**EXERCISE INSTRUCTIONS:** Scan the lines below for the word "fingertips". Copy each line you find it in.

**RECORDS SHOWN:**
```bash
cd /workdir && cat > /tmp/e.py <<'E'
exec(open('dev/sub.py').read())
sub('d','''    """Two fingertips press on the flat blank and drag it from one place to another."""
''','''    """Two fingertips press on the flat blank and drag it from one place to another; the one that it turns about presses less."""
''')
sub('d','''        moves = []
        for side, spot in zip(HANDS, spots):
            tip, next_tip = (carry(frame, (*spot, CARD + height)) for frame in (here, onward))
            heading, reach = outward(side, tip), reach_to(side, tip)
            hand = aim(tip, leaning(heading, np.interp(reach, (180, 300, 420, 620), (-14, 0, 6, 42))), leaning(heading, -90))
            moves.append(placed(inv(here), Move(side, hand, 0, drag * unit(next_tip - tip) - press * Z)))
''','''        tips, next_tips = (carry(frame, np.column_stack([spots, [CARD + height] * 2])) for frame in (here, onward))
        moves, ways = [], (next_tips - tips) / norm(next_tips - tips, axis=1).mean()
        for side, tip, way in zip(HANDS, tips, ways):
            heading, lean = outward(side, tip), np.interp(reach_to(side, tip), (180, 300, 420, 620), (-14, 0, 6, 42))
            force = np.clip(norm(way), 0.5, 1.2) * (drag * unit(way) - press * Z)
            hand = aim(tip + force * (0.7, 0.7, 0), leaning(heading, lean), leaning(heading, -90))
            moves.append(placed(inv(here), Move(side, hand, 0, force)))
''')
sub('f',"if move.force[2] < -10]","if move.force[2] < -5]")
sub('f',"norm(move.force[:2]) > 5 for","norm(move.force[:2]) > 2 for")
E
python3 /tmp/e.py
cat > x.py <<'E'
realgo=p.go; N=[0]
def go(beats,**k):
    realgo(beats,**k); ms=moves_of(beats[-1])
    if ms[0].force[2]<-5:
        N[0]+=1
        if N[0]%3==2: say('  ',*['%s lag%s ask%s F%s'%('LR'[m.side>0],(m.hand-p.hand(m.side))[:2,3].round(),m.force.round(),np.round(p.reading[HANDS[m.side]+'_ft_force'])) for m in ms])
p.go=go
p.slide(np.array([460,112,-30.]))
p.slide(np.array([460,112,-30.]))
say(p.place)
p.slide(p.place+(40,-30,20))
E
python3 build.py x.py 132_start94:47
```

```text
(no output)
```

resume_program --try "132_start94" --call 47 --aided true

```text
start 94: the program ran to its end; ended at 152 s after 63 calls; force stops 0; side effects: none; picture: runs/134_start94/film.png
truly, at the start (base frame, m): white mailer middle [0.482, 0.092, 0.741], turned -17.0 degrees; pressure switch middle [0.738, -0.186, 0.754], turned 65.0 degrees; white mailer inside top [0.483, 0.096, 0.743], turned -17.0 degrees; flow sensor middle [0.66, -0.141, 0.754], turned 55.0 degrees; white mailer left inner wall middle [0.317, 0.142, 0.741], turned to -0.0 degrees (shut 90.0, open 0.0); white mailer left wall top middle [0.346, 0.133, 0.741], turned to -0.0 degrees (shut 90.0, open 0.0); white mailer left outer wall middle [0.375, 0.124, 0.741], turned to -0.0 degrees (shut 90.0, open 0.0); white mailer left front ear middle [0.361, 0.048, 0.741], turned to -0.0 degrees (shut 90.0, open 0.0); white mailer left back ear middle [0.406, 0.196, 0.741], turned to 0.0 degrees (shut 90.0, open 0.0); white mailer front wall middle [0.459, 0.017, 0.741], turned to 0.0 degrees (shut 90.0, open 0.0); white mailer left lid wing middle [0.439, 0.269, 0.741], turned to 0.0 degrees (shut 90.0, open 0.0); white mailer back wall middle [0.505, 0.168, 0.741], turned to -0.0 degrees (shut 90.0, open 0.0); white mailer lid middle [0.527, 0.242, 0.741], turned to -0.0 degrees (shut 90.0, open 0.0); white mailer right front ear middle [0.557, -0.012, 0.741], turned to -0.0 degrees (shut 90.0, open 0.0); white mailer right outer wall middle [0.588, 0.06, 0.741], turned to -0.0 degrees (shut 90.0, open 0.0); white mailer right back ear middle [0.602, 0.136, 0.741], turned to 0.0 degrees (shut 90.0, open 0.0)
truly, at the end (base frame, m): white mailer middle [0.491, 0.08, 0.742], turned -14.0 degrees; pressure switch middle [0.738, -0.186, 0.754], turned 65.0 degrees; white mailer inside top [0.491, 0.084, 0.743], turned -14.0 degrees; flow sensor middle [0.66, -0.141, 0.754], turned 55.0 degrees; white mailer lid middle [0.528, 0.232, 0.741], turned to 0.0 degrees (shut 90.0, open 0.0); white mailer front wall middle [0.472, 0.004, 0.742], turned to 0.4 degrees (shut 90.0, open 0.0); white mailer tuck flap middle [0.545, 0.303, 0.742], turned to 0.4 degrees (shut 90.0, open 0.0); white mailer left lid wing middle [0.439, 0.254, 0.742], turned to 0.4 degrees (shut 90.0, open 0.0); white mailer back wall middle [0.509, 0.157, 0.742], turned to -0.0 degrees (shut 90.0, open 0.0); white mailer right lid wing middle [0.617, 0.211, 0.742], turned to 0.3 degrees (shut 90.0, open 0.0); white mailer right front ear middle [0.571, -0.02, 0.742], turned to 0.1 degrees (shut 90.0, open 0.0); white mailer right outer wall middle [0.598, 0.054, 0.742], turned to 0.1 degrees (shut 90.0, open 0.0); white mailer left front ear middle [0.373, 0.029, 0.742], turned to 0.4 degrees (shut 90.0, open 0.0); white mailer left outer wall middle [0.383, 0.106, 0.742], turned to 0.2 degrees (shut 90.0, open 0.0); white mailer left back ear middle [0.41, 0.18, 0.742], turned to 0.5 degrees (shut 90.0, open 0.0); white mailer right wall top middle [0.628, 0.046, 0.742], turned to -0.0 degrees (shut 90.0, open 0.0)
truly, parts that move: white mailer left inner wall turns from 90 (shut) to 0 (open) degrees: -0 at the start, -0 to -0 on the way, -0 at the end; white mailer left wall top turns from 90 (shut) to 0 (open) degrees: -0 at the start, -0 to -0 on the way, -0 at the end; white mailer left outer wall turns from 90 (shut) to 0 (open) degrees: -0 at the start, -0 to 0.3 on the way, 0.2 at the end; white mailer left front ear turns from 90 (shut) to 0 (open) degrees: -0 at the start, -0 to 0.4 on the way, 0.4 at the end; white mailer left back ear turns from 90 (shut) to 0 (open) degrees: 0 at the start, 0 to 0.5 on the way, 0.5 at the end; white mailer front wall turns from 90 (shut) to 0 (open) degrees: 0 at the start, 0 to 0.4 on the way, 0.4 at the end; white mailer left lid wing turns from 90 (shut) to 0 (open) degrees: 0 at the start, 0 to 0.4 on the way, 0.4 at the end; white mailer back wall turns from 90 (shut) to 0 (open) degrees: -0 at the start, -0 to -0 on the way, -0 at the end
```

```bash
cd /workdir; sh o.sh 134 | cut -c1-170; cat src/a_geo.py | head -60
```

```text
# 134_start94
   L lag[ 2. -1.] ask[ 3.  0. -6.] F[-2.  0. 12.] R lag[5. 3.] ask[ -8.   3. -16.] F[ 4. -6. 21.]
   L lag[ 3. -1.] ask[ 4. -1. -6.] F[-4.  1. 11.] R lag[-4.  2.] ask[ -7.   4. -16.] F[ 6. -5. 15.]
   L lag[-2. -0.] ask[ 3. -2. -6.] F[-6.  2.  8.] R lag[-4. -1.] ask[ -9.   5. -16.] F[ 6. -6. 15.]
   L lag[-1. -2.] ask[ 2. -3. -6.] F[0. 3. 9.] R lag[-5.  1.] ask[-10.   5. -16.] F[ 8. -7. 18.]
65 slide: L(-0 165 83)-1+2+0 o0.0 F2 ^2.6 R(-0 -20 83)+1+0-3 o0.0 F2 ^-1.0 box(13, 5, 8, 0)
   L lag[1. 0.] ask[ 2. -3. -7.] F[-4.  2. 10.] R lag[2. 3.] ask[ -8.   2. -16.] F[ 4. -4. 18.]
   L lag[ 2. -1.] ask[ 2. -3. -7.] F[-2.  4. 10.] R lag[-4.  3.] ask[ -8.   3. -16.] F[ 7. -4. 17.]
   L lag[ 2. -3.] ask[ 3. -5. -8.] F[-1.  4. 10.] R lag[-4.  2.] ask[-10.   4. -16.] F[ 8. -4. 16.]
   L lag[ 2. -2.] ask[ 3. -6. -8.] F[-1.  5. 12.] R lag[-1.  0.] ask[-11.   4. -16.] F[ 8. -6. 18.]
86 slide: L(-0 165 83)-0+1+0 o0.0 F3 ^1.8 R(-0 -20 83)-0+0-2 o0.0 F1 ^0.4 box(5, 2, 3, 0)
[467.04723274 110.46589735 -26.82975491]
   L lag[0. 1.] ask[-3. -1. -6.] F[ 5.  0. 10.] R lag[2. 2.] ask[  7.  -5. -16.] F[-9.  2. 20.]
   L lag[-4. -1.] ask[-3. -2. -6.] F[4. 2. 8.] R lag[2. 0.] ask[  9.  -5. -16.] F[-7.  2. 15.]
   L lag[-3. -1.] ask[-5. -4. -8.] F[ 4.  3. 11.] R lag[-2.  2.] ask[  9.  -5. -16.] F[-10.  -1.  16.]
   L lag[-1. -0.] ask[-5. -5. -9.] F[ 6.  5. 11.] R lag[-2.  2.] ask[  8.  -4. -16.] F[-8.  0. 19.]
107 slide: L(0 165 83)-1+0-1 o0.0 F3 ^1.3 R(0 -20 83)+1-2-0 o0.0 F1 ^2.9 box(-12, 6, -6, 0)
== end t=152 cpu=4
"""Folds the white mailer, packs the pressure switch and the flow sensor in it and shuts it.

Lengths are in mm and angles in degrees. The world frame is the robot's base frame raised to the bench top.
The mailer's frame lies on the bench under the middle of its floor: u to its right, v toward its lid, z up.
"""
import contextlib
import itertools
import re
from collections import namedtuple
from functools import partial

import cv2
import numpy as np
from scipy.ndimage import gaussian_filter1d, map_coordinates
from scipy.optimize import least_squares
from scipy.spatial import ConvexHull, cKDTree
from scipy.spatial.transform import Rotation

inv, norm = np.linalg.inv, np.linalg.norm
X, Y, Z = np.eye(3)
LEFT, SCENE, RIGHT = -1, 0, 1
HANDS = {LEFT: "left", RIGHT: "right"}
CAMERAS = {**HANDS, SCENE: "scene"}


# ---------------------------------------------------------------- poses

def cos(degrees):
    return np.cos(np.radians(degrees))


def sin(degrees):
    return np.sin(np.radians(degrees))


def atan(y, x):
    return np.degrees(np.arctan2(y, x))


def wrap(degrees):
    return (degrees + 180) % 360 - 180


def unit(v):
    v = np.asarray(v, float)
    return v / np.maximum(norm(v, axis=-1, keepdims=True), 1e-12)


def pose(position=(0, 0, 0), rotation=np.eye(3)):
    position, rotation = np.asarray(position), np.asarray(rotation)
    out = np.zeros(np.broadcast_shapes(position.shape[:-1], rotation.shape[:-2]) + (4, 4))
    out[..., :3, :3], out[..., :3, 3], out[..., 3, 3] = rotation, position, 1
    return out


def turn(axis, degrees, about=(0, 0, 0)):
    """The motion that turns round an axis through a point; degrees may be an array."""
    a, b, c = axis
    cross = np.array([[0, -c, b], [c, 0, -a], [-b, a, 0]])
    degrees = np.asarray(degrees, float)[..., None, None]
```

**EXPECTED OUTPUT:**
sub('d','''    """Two fingertips press on the flat blank and drag it from one place to another."""
''','''    """Two fingertips press on the flat blank and drag it from one place to another; the one that it turns about presses less."""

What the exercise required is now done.